What’s the Group’s niche market in the business space and the economy?

We are focused on up to the mid-market niche as this space continues to house a majority of Nigerians. The universe of investors, large and small is significant in a market size like Nigeria. Purple will serve as the platform for realisation of wealth and value creation. We have seen the spending power of this sector improve significantly over the years and this group is aspirational in nature. We are hoping to continue to grow with this market and help this group of customers continue to improve their quality of life through access to our group’s offerings and capital structure now and in the new future.

In your assessment, can you say your kind of business have been accepted by the strata of the society? And what aspects of operations need to be improved upon?
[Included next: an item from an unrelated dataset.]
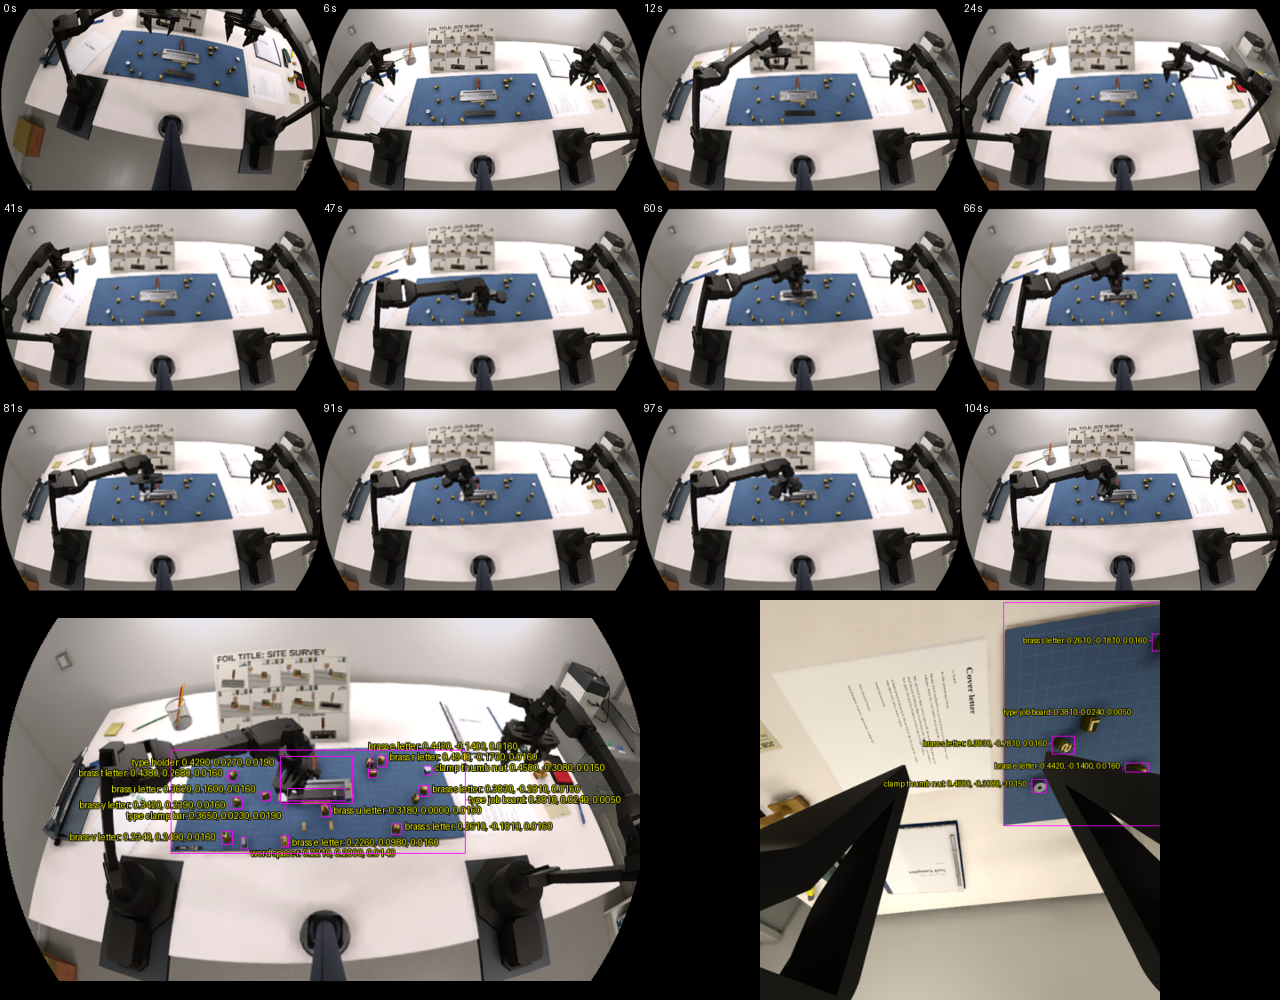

Yes! We have seen a positive response to our products as our Lekki Nanos have pretty much sold out even during the uncertainty of 2020. We only opened up for sale immediately after the lockdown was over and we have thus far achieved 75% cash backed sale commitment. This product is for everyone. If you do not have one in your portfolio then we really do not understand your investment philosophy. It is a needed product whether you are in the Diaspora and need an aparthotel styled property or you are a domestic investor needing yielding assets or you are family man looking for an attractively priced, properly operated space or gift item for your loved ones or a co-living experience.

This gives us confidence that people understand the value of what we are building. Though we have achieved a lot within a short period, these businesses are still young and learning. We are optimistic that operationally we will continue to improve efficiency and speed in delivering for our customers and investors.

How’s your human capital?

We believe in family first and foremost, our team structure is lean, but hungry and our posture is can do. We are like a pack of wolves! We are collaborative in nature both internally and externally. We have assembled a strong team with a variety of experiences within the various sectors and have taken steps to ensure continued human development with our team. Many of our staff started with us in 2013 are still here dedicated to growing the brand and what it stands for, taking the lessons learned and rolling them into our new product lines.

What’s Purple Group’s unique selling point?

Our young and vibrant team. Our versatility and flexibility is a key selling point. Our focus spreads across different but related sectors, allowing our investors to spread their risk across different locations and sectors. Our retailers are prioritised as our partners and are consumers are recognised.

Looking into the future, where do you see Purple in the next five years?

We see ourselves as a household name, not just for our brick and mortar, but via our online platforms and our retail drive. We are positioning Purple to be the Grit of Nigeria and the Simon of Africa at large. Our story is still being written.